Este fim de semana, o cinema de João Canijo foi premiado, em Berlim. Hoje, tropecei com este texto, no meu computador.
 
2002 era futuro. 1999 e 2001 também foram. É estranho falar do futuro, com tempos verbais do passado. Mas, de facto, no passado, falava-se mais do futuro. Nos anos 70 e 80 vivemos o futuro com o “Espaço: 1999” ou o “2001: Odisseia no Espaço”. Eu escolhi o 2002, para a minha odisseia: ver o meu primeiro filme no cinema. O Estúdio 2002 tinha aberto, há pouco tempo. Na altura, os cinemas-estúdio eram o futuro. Eram mais pequenos, mais confortáveis, mais modernos. O Estúdio 2002 tinha espelhos no tecto, paredes pretas, carpetes vermelhas, cadeiras brancas.
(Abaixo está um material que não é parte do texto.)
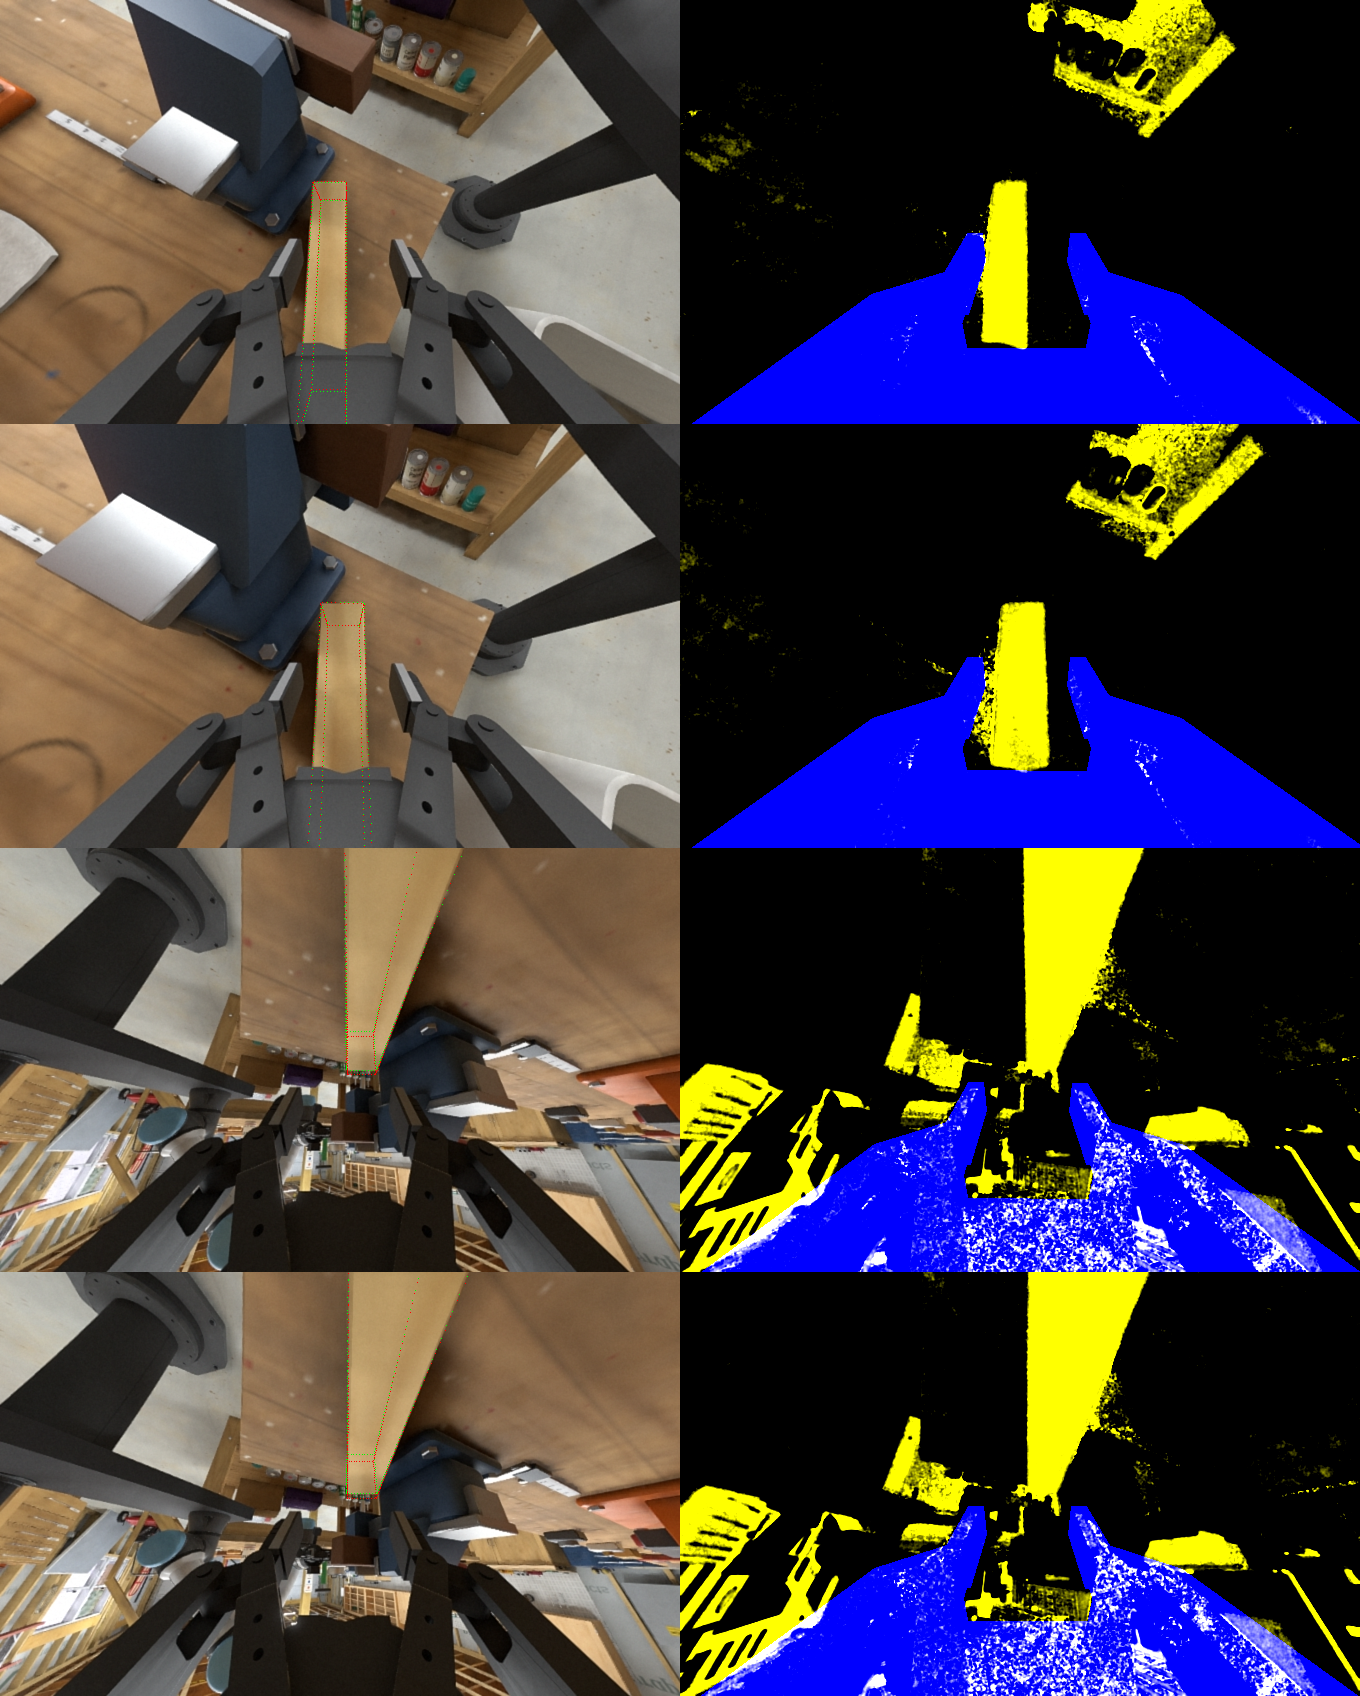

Era o local ideia para ver um filme do James Bond.
 
A cortina (vermelha) abriu-se e os meus olhos deslumbraram-se com o genérico do senhor Bond: tons escuros, ambiente de mistério e uma luz (vermelha) a sair de uma pistola, com o nome dos artistas. O cinema e o filme pareciam maravilhosamente unidos aos meus olhos. A simbiose era perfeita: luxo, charme, elegância e sedução - na tela e fora dela. De tal modo, que tive esperança de encontrar James Bond, ao intervalo, a beber um Martini, ao balcão - “shaken, not stirred”. O 2002 era um local suficientemente requintado para receber o agente secreto mais elegante do mundo. Infelizmente, o senhor Bond não estava no bar e, também, não o vi à saída. Olhei o cartaz de “Octopussy - 007 Operação Tentáculo” e pensei que tinha escolhido o melhor local para ver o filme.
 
Numa das últimas vezes que voltei ao Estúdio 2002, o filme era bem diferente: “Sapatos Pretos”, de João Canijo. O filme conta a história de uma mulher, presa a um homem machista e violento. Canijo já estava especializado em retratos de Portugal. Um Portugal de “faca e alguidar”, em oposição ao “país de brandos costumes”. Um Portugal feio e sórdido, que contraria o “jardim à beira mar plantado”. No filme, a protagonista tenta mudar de imagem: pinta o cabelo, compra roupas novas, aumenta o peito, arranja um amante. Quer mudar de vida e, para isso, pensa matar o marido. Assim contado, podia ser uma história de telenovela ou uma comédia, mas o filme é tudo menos isso. A dada altura, há uma cena particularmente violenta, que chocou muitas pessoas da plateia - ao ponto de ter sido necessário chamar uma ambulância para socorrer uma senhora. Antes da projecção, tinha falado sobre essa cena numa entrevista com o realizador, que, agora, olhava para mim, atónito, surpreendido com as sirenes, os bombeiros e a aflição da senhora.
 
Não sei se foi por influência do filme, mas olhei à volta e o meu 2002 também me parecia velho e gasto. No filme não havia nada de glamoroso na transformação física da personagem principal: aquele louro era de actriz de novela mexicana, as roupas eram mau gosto, o amante era um galã de pacotilha. O Estúdio 2002 estava parecido: as carpetes estavam gastas, as cadeiras encardidas, os espelhos fora de moda. Voltei a sentir uma estranha união entre o cinema e um filme, mas desta vez pelas piores razões. 2002 já era passado.